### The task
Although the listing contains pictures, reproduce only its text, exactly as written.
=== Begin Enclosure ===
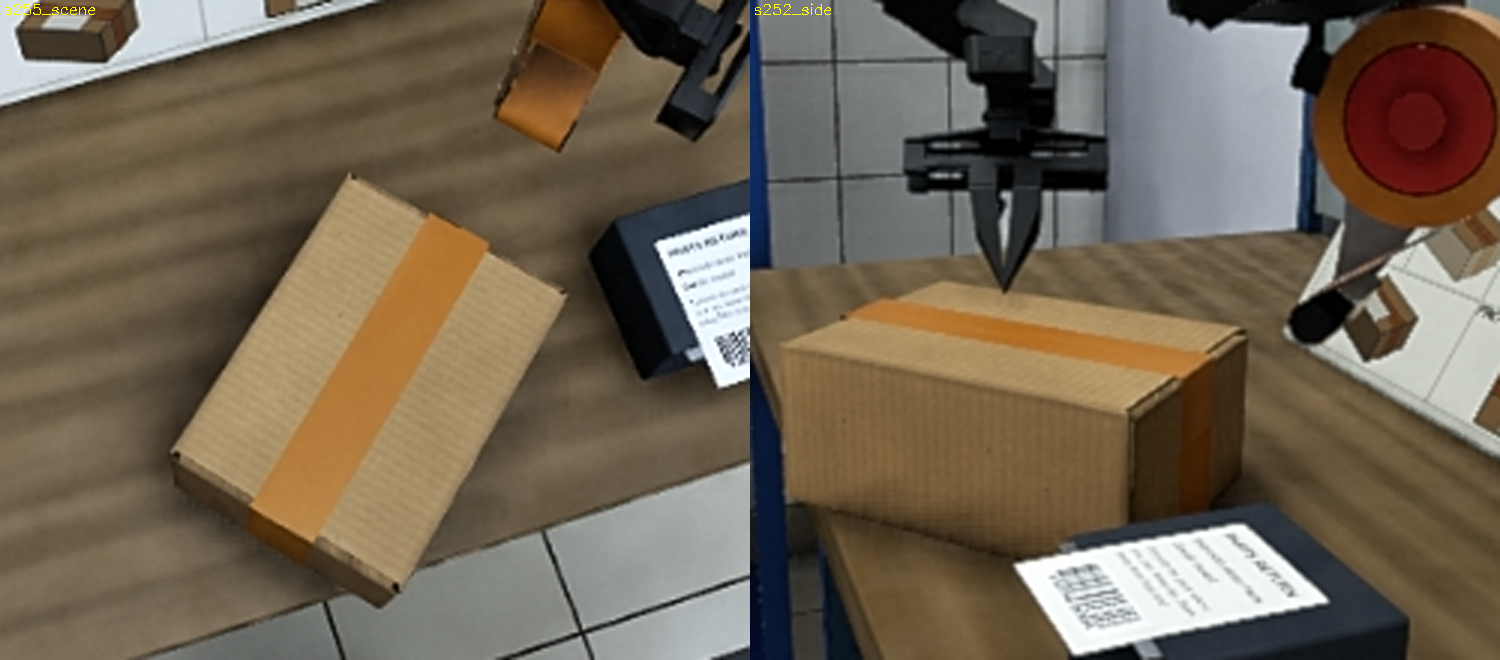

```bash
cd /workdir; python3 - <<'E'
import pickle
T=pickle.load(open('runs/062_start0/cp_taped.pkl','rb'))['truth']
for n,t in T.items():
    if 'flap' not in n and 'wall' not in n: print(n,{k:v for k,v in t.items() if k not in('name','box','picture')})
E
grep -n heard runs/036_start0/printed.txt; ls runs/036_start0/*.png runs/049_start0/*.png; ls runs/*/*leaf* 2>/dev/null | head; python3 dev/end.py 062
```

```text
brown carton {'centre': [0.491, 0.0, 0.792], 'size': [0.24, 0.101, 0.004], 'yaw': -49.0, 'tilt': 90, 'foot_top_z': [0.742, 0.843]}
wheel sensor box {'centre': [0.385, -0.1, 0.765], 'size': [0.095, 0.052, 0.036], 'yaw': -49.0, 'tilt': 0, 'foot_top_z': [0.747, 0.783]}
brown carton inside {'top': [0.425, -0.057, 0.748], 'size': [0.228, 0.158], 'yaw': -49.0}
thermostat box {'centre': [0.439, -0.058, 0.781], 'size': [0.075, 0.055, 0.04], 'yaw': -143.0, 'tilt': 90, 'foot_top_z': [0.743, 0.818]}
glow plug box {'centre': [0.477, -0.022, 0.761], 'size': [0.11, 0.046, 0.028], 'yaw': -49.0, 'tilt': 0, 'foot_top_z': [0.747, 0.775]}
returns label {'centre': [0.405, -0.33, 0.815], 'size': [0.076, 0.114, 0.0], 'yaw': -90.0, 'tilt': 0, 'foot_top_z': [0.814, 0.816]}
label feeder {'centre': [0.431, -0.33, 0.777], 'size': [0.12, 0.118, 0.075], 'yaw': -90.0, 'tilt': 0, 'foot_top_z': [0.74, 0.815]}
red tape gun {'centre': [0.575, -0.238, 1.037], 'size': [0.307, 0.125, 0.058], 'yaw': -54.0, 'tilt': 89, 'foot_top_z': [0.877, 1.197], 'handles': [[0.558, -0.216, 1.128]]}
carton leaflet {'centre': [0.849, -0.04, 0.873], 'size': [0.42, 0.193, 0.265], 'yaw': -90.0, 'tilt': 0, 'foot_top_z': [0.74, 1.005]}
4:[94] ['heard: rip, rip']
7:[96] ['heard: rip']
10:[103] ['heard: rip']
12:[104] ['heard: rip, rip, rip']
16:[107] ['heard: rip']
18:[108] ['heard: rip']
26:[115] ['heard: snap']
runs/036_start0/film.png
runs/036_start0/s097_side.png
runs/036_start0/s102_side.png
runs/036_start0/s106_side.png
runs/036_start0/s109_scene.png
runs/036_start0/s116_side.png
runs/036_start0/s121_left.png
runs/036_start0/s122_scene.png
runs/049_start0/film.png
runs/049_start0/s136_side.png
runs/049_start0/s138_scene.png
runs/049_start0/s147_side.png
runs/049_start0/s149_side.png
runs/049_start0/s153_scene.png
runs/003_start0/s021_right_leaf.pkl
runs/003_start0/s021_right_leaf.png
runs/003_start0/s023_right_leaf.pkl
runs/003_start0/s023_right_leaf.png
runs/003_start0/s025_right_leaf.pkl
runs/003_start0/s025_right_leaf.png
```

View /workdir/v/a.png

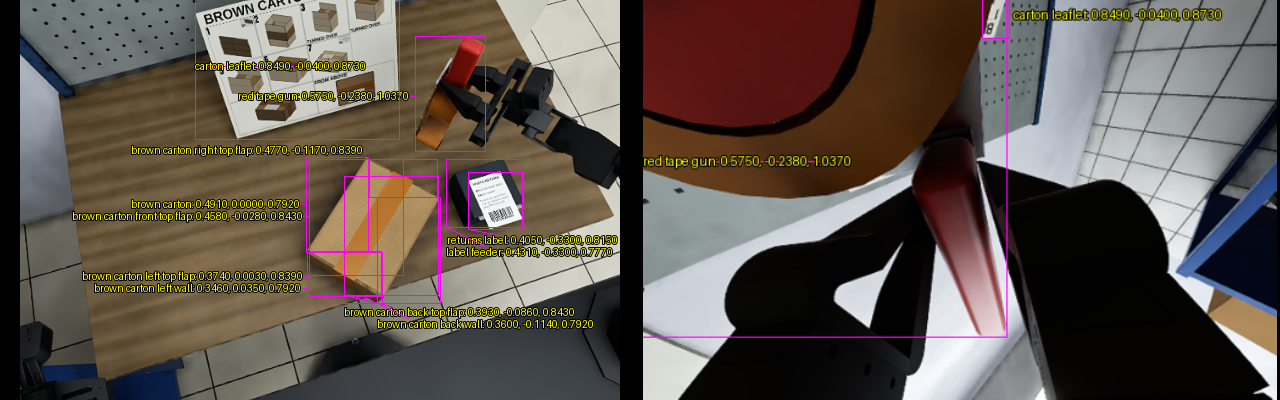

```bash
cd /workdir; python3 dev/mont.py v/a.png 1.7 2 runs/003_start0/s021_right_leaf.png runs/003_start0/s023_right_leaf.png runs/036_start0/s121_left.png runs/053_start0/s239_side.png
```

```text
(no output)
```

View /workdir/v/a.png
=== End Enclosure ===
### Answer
```bash
cd /workdir; python3 - <<'E'
import pickle
T=pickle.load(open('runs/062_start0/cp_taped.pkl','rb'))['truth']
for n,t in T.items():
    if 'flap' not in n and 'wall' not in n: print(n,{k:v for k,v in t.items() if k not in('name','box','picture')})
E
grep -n heard runs/036_start0/printed.txt; ls runs/036_start0/*.png runs/049_start0/*.png; ls runs/*/*leaf* 2>/dev/null | head; python3 dev/end.py 062
```

```text
brown carton {'centre': [0.491, 0.0, 0.792], 'size': [0.24, 0.101, 0.004], 'yaw': -49.0, 'tilt': 90, 'foot_top_z': [0.742, 0.843]}
wheel sensor box {'centre': [0.385, -0.1, 0.765], 'size': [0.095, 0.052, 0.036], 'yaw': -49.0, 'tilt': 0, 'foot_top_z': [0.747, 0.783]}
brown carton inside {'top': [0.425, -0.057, 0.748], 'size': [0.228, 0.158], 'yaw': -49.0}
thermostat box {'centre': [0.439, -0.058, 0.781], 'size': [0.075, 0.055, 0.04], 'yaw': -143.0, 'tilt': 90, 'foot_top_z': [0.743, 0.818]}
glow plug box {'centre': [0.477, -0.022, 0.761], 'size': [0.11, 0.046, 0.028], 'yaw': -49.0, 'tilt': 0, 'foot_top_z': [0.747, 0.775]}
returns label {'centre': [0.405, -0.33, 0.815], 'size': [0.076, 0.114, 0.0], 'yaw': -90.0, 'tilt': 0, 'foot_top_z': [0.814, 0.816]}
label feeder {'centre': [0.431, -0.33, 0.777], 'size': [0.12, 0.118, 0.075], 'yaw': -90.0, 'tilt': 0, 'foot_top_z': [0.74, 0.815]}
red tape gun {'centre': [0.575, -0.238, 1.037], 'size': [0.307, 0.125, 0.058], 'yaw': -54.0, 'tilt': 89, 'foot_top_z': [0.877, 1.197], 'handles': [[0.558, -0.216, 1.128]]}
carton leaflet {'centre': [0.849, -0.04, 0.873], 'size': [0.42, 0.193, 0.265], 'yaw': -90.0, 'tilt': 0, 'foot_top_z': [0.74, 1.005]}
4:[94] ['heard: rip, rip']
7:[96] ['heard: rip']
10:[103] ['heard: rip']
12:[104] ['heard: rip, rip, rip']
16:[107] ['heard: rip']
18:[108] ['heard: rip']
26:[115] ['heard: snap']
runs/036_start0/film.png
runs/036_start0/s097_side.png
runs/036_start0/s102_side.png
runs/036_start0/s106_side.png
runs/036_start0/s109_scene.png
runs/036_start0/s116_side.png
runs/036_start0/s121_left.png
runs/036_start0/s122_scene.png
runs/049_start0/film.png
runs/049_start0/s136_side.png
runs/049_start0/s138_scene.png
runs/049_start0/s147_side.png
runs/049_start0/s149_side.png
runs/049_start0/s153_scene.png
runs/003_start0/s021_right_leaf.pkl
runs/003_start0/s021_right_leaf.png
runs/003_start0/s023_right_leaf.pkl
runs/003_start0/s023_right_leaf.png
runs/003_start0/s025_right_leaf.pkl
runs/003_start0/s025_right_leaf.png
```

View /workdir/v/a.png


```bash
cd /workdir; python3 dev/mont.py v/a.png 1.7 2 runs/003_start0/s021_right_leaf.png runs/003_start0/s023_right_leaf.png runs/036_start0/s121_left.png runs/053_start0/s239_side.png
```

```text
(no output)
```

View /workdir/v/a.png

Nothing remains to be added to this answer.